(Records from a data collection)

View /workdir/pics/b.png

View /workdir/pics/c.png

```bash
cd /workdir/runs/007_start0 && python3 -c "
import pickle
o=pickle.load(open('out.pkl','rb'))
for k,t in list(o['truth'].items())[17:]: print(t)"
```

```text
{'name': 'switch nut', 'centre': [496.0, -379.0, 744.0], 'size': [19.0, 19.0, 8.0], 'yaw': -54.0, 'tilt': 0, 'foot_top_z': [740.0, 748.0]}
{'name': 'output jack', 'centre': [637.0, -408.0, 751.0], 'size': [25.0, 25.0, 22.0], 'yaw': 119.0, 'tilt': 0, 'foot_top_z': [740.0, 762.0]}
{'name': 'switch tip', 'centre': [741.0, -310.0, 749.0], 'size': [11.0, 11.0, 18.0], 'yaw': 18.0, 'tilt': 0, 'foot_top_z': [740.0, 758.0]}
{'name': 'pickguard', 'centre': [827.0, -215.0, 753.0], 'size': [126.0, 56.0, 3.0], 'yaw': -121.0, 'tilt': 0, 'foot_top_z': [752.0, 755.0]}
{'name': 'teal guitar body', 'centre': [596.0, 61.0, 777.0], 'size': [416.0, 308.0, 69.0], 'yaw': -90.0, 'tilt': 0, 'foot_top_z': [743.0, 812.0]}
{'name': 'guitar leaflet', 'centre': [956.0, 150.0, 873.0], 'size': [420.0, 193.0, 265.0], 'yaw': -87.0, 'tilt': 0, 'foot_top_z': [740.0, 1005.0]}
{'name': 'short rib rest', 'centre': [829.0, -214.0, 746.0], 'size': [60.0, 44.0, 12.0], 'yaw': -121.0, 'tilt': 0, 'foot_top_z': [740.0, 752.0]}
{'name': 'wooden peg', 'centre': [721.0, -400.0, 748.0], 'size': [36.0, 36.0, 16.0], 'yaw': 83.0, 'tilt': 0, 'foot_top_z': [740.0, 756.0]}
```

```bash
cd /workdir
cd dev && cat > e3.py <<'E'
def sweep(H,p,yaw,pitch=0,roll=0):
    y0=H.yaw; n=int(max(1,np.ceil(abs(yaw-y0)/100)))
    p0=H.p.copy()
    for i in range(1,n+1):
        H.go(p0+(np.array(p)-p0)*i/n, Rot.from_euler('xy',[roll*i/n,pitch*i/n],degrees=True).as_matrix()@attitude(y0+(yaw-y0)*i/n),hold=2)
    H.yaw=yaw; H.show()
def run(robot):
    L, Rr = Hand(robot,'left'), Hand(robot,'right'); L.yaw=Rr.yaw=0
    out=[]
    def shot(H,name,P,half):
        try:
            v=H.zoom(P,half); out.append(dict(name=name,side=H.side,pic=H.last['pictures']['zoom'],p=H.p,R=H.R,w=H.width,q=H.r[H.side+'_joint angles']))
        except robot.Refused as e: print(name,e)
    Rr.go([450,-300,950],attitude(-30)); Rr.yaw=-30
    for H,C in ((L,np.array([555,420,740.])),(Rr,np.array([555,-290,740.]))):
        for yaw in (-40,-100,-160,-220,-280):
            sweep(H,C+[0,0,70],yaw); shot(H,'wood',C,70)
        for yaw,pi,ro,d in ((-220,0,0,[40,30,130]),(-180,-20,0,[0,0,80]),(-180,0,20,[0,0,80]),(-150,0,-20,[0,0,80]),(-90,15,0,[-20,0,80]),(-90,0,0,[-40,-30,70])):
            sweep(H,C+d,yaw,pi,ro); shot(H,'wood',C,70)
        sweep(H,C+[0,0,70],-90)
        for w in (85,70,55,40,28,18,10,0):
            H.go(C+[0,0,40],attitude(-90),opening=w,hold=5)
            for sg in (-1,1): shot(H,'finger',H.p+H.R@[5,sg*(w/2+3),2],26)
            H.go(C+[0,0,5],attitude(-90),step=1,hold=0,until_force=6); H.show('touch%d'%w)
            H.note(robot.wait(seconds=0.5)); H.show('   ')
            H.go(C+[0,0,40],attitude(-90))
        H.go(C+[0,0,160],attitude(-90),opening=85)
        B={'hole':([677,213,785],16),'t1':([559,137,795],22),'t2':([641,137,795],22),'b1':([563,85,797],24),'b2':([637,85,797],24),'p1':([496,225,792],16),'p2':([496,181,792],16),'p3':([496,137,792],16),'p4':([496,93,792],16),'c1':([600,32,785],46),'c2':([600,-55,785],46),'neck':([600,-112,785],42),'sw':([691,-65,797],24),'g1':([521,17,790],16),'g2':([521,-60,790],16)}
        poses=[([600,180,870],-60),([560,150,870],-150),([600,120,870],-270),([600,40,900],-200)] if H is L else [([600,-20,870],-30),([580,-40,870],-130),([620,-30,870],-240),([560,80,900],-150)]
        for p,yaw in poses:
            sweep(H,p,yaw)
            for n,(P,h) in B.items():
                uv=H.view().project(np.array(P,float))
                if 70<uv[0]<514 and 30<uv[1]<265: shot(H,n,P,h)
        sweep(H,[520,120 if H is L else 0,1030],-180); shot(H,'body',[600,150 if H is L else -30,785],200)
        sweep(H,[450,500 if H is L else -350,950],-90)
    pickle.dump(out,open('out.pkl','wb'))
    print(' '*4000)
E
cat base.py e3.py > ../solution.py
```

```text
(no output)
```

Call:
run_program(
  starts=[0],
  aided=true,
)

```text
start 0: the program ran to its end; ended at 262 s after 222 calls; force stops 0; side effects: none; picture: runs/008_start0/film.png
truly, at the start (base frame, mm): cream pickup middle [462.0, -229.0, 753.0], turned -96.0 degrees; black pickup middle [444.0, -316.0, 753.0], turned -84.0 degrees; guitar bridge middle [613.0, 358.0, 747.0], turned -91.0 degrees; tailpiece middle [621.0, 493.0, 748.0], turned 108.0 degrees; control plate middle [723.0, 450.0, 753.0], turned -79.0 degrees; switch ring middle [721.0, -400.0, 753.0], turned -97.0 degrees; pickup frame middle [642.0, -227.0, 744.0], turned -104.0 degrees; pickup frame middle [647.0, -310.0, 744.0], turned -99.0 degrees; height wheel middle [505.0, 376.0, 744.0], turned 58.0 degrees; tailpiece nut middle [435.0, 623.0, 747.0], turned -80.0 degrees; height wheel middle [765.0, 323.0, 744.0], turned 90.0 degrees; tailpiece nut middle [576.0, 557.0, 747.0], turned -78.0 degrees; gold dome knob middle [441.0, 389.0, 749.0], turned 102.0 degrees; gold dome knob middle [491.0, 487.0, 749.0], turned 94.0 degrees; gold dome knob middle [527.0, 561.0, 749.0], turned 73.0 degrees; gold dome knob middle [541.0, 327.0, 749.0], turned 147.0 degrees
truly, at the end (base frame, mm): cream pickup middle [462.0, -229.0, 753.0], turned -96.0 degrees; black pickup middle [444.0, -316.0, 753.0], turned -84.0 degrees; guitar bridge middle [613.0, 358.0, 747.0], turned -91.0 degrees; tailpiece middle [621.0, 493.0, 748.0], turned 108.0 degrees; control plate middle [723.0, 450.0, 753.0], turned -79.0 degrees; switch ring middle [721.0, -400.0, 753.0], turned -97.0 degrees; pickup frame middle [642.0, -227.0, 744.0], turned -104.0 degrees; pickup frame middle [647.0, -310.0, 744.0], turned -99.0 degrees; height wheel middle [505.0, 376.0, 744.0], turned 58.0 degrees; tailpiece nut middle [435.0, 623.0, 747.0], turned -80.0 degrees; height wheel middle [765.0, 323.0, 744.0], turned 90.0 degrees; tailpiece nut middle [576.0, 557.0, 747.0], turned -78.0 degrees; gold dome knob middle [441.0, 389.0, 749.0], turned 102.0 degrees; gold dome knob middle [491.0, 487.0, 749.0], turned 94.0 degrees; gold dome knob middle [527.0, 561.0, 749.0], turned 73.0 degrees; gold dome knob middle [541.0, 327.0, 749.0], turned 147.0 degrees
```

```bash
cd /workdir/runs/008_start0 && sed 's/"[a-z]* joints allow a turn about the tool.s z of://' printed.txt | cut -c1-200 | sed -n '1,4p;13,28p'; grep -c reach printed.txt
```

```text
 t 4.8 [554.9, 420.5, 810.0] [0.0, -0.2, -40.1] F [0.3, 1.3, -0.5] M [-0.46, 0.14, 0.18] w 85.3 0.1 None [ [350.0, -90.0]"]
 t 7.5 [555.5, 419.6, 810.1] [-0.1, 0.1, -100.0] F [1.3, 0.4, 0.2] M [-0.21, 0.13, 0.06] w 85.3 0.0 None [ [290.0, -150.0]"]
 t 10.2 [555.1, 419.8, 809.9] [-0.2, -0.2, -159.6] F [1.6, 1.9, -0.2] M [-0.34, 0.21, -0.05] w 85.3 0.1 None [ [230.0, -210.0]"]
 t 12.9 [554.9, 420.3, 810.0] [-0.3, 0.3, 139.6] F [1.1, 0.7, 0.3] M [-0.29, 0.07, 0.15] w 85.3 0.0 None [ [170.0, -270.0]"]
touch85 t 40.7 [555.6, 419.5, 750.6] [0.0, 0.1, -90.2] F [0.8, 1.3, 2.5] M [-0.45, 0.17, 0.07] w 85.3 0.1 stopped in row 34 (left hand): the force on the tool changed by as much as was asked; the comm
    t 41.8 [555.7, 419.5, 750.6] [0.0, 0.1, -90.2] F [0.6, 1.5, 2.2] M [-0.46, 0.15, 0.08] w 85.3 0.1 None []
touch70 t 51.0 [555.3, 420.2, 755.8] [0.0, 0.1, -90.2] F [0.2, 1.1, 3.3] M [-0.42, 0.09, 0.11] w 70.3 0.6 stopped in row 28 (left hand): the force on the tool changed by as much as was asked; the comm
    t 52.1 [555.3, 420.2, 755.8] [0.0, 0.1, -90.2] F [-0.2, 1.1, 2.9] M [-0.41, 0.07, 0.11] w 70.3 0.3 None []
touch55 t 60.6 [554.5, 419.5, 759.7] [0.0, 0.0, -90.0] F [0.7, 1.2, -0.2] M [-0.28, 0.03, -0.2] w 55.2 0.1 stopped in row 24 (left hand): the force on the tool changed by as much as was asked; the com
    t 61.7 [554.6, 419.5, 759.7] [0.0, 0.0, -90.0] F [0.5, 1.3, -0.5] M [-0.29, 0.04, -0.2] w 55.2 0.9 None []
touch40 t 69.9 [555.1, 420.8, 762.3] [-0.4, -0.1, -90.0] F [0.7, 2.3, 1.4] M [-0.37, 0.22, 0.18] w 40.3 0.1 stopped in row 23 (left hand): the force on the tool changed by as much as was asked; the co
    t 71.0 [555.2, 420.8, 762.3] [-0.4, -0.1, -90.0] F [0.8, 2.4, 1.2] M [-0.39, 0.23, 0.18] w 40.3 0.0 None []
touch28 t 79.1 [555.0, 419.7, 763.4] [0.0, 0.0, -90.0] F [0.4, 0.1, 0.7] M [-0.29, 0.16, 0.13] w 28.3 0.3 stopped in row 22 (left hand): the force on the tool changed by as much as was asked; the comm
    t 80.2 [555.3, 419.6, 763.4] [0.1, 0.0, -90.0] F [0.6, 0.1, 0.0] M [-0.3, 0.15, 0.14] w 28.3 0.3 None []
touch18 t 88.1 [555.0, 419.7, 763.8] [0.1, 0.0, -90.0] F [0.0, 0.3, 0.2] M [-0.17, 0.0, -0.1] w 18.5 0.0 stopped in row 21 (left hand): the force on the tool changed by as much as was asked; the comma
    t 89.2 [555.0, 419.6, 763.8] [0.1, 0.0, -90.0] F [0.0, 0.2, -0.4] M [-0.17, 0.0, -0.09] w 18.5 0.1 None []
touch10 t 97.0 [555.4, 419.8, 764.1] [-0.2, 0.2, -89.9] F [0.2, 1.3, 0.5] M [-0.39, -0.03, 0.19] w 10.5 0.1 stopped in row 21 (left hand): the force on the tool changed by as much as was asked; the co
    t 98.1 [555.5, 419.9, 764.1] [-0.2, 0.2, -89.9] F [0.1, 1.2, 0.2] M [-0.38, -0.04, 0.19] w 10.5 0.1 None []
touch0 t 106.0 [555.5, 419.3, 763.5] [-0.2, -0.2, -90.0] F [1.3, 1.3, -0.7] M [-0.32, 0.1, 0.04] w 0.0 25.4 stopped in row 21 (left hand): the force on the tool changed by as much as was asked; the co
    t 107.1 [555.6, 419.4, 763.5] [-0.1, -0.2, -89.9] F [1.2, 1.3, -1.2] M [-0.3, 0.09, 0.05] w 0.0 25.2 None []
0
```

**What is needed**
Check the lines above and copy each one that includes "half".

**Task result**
    def shot(H,name,P,half):
            v=H.zoom(P,half); out.append(dict(name=name,side=H.side,pic=H.last['pictures']['zoom'],p=H.p,R=H.R,w=H.width,q=H.r[H.side+'_joint angles']))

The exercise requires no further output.